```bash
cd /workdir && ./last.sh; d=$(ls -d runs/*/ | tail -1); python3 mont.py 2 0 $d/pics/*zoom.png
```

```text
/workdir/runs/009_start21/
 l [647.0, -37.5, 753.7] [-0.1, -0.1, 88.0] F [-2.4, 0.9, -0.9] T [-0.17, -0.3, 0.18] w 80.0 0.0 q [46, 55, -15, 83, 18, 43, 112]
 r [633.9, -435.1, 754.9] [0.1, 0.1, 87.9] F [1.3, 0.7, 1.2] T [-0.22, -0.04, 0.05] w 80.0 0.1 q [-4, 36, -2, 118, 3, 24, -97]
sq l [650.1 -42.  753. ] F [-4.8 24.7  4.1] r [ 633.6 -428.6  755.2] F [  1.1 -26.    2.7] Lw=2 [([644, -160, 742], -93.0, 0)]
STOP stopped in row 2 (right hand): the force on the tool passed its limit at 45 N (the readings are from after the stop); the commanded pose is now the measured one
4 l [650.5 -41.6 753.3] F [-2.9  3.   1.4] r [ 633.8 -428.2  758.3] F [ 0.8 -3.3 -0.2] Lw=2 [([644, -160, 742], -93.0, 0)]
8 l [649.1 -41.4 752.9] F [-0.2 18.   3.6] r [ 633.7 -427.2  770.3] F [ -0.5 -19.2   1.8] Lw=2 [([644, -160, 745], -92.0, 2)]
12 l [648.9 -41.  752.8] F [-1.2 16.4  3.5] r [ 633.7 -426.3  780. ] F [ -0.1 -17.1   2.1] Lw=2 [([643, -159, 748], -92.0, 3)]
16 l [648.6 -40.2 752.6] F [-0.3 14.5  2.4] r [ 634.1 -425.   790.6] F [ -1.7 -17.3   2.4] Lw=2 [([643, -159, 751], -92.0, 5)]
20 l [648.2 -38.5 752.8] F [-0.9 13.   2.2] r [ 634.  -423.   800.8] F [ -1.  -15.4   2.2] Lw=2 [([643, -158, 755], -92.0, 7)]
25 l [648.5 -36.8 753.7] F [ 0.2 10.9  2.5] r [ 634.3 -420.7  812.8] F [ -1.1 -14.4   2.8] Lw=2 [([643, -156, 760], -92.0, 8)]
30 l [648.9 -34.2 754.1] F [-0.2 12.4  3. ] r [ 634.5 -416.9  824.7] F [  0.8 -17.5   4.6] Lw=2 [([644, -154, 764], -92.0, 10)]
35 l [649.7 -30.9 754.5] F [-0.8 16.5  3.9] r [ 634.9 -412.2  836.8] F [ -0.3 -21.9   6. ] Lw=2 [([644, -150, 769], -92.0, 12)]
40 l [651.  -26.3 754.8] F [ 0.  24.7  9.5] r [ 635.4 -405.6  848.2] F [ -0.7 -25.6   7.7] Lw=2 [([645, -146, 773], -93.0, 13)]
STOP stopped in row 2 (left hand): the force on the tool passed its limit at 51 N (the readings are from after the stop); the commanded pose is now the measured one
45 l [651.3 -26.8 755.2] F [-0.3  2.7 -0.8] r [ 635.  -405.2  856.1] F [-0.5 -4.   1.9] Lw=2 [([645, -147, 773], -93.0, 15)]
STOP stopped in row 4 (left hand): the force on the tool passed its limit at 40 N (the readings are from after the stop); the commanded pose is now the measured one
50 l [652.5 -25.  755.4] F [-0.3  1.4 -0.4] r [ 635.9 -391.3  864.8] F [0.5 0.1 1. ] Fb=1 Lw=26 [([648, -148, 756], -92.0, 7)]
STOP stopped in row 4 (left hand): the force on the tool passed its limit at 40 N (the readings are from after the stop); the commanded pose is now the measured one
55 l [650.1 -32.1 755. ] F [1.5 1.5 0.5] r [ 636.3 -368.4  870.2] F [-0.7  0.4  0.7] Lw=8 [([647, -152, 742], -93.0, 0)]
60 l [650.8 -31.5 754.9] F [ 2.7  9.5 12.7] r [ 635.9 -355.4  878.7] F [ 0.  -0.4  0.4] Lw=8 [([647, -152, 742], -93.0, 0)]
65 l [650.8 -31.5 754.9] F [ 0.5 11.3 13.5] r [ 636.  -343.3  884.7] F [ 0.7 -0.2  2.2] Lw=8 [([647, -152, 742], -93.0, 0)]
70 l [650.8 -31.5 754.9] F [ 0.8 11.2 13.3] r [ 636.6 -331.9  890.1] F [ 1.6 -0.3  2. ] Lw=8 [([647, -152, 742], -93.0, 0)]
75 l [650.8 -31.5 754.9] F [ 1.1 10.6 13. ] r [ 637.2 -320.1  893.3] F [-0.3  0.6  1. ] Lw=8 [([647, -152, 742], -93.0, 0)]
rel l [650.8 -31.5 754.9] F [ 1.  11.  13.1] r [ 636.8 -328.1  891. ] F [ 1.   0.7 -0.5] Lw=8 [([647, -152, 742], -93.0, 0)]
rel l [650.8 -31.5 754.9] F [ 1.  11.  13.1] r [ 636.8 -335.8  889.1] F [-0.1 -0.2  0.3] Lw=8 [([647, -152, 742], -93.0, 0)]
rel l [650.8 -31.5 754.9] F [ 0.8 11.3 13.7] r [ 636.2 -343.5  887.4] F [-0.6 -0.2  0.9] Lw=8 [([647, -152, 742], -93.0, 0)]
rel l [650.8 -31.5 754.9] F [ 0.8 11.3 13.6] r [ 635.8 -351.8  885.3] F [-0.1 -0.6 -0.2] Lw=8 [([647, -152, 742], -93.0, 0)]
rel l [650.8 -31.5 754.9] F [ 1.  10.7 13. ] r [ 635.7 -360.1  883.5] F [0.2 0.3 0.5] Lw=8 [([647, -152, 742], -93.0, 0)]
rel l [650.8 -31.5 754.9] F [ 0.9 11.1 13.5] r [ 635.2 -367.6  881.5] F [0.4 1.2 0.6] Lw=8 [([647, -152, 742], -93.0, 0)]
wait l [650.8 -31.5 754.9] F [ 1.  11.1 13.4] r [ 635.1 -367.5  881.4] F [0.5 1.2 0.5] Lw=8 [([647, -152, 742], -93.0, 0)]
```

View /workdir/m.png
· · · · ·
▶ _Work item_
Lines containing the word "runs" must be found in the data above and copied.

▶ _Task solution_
cd /workdir && ./last.sh; d=$(ls -d runs/*/ | tail -1); python3 mont.py 2 0 $d/pics/*zoom.png
/workdir/runs/009_start21/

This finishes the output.